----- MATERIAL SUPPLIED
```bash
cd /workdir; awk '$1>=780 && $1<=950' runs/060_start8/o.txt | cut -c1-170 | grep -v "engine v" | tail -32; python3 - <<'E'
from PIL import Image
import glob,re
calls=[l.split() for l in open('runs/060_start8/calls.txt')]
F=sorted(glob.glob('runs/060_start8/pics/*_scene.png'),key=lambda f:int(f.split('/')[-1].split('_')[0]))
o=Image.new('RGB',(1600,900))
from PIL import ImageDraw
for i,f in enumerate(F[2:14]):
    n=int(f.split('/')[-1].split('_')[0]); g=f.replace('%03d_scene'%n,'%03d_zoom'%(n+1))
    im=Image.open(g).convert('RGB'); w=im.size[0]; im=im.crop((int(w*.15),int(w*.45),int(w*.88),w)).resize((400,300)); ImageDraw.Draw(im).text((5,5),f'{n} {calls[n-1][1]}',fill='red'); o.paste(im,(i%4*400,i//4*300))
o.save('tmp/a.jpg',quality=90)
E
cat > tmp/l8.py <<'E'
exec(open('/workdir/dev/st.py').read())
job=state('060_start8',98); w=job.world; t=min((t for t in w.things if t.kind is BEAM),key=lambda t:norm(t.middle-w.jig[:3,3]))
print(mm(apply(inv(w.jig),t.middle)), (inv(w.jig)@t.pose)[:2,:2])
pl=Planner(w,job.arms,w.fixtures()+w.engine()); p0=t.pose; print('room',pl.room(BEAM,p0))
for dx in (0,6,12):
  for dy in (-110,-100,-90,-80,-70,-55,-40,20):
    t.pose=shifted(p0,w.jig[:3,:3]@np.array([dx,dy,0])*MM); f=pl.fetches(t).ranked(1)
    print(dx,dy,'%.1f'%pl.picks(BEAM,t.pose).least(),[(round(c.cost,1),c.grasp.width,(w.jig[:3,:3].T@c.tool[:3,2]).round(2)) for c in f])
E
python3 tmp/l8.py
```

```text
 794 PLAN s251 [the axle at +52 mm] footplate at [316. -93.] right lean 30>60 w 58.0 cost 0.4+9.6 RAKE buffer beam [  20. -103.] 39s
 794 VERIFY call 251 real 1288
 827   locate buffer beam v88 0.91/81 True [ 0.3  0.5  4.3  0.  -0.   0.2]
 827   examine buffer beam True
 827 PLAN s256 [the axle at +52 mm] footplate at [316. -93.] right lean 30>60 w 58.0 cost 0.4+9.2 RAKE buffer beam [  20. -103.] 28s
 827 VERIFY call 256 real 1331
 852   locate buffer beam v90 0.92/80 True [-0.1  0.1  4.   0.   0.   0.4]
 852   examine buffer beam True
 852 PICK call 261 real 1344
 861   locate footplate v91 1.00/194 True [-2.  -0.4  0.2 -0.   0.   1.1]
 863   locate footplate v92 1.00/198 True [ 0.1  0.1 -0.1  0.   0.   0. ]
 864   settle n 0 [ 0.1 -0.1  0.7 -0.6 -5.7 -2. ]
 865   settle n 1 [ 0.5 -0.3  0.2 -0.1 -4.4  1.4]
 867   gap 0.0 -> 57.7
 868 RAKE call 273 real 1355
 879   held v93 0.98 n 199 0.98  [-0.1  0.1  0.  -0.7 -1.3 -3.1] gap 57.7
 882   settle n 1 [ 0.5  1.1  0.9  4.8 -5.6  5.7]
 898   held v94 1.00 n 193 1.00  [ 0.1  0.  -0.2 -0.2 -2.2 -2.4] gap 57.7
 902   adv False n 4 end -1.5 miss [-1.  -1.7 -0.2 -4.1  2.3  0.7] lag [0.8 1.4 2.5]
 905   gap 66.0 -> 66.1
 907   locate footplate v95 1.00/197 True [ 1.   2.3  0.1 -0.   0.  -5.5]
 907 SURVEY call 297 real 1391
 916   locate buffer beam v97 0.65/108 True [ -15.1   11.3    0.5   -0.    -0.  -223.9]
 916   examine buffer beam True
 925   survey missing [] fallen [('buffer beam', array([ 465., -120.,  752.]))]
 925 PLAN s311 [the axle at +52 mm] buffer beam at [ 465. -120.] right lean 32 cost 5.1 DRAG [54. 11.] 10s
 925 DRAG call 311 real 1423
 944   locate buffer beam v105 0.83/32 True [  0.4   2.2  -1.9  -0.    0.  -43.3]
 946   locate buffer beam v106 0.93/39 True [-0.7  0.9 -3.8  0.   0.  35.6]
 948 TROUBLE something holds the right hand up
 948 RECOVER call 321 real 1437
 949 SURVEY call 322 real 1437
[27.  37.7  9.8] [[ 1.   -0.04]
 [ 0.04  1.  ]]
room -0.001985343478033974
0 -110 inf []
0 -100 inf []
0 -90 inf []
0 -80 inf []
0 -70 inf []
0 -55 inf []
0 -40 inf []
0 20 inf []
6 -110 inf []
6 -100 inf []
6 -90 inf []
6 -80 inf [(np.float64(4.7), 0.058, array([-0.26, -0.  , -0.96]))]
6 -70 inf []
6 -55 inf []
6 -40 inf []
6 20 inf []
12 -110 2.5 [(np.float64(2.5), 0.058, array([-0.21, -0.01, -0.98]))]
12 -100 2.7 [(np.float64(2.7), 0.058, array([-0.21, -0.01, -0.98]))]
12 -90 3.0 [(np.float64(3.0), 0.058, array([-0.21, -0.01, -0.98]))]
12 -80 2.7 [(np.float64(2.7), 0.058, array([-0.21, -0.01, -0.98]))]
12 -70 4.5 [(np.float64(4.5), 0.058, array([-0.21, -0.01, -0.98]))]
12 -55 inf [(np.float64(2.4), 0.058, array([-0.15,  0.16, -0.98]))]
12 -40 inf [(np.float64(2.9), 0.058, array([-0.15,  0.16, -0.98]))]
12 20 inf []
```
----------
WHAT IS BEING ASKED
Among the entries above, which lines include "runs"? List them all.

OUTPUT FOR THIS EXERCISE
cd /workdir; awk '$1>=780 && $1<=950' runs/060_start8/o.txt | cut -c1-170 | grep -v "engine v" | tail -32; python3 - <<'E'
calls=[l.split() for l in open('runs/060_start8/calls.txt')]
F=sorted(glob.glob('runs/060_start8/pics/*_scene.png'),key=lambda f:int(f.split('/')[-1].split('_')[0]))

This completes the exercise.